While you might theoretically be able to move the king studs to the outside of the sidelights, you cannot move the jack studs outward. This would render the jamb the total support of the door (unacceptable) and would extend the span of the header (undesirable, often requiring a deeper header).

Also the king studs, which tie the king/jamb/door structure into the bottom and top plates would be further apart, reducing the rigidity of the structure nearest the door, where most of any flex occurs.
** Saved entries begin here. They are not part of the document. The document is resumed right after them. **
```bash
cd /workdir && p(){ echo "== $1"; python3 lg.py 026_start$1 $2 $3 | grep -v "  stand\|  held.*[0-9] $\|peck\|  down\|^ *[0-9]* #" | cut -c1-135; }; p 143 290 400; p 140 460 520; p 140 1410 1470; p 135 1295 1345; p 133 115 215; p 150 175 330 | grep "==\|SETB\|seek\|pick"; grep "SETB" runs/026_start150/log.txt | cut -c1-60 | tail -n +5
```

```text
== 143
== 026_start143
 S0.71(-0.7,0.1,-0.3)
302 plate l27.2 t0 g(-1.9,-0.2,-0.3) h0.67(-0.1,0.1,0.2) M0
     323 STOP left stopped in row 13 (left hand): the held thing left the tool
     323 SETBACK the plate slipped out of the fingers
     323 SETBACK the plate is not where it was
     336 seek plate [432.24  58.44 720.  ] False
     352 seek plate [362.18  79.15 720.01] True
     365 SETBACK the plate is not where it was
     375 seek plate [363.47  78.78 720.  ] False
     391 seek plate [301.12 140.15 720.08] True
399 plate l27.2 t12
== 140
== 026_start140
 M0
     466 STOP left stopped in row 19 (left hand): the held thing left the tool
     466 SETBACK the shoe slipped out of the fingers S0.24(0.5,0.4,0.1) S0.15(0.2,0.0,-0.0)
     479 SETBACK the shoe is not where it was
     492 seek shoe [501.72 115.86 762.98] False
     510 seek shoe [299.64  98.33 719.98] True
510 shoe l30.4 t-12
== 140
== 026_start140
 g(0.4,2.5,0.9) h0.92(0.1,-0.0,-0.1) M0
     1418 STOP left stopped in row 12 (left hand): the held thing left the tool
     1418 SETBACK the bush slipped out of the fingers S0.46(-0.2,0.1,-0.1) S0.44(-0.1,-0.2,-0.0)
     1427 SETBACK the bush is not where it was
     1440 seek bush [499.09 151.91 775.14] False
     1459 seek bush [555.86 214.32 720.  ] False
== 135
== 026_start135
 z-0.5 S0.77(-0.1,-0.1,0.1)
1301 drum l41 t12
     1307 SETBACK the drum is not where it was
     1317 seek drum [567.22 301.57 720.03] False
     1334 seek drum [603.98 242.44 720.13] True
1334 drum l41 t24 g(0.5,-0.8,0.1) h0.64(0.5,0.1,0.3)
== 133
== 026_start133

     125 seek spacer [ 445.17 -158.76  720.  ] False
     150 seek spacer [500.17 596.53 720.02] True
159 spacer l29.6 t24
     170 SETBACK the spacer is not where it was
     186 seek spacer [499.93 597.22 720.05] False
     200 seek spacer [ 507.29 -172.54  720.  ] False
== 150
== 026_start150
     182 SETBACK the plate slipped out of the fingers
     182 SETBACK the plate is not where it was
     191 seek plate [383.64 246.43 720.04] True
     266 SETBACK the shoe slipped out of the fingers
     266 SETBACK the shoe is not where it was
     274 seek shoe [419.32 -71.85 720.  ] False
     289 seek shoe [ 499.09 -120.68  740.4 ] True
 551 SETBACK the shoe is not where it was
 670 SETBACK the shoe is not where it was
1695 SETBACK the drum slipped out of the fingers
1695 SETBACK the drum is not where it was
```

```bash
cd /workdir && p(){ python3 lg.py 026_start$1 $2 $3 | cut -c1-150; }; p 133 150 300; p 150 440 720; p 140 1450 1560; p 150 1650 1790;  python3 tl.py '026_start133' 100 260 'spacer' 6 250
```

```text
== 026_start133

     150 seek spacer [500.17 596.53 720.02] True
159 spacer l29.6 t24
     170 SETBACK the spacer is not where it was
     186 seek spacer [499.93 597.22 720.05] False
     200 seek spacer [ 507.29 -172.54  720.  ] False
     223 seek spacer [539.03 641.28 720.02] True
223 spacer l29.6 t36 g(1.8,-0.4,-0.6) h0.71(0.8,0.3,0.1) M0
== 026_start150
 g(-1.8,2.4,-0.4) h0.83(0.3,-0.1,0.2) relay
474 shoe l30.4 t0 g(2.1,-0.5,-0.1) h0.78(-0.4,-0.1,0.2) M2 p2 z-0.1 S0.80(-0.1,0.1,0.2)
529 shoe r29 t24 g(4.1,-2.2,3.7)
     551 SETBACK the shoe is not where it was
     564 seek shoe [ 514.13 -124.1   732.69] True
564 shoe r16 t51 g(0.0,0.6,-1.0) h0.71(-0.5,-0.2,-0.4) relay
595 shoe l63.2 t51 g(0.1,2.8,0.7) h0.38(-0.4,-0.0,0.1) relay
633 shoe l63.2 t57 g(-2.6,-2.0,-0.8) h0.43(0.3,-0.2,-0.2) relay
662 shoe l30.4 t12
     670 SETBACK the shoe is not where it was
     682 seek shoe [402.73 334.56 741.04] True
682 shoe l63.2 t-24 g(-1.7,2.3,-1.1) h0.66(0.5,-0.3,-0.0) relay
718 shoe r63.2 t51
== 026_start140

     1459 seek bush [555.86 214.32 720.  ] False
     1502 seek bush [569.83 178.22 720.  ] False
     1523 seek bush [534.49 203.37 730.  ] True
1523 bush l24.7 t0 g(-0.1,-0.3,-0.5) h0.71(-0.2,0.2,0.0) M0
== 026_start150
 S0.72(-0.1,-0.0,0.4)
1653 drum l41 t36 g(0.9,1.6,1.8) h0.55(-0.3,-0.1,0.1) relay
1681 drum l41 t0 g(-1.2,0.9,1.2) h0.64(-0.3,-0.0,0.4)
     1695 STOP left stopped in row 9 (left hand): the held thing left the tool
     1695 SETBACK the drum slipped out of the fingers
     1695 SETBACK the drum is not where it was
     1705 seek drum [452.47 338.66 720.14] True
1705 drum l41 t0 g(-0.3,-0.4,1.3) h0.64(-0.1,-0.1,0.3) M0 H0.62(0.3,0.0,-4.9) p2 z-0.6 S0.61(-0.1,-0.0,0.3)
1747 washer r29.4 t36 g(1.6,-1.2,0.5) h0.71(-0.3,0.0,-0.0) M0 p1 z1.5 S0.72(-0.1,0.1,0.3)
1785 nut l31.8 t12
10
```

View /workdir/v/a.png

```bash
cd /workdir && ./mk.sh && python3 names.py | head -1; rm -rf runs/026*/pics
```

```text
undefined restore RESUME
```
Finally, any molding joining the jamb to the sidelights would likely be much narrower than traditional casing, again reducing rigidity.

Unless there is a compelling reason to narrow the vertical spacing between the door and sidelight, go with full stud/sidelight/king/jack/door ...

Even if there were a compelling reason, engineers and inspectors might disagree.

An exception might be for a sidelight/door/sidelight structure designed as a unit.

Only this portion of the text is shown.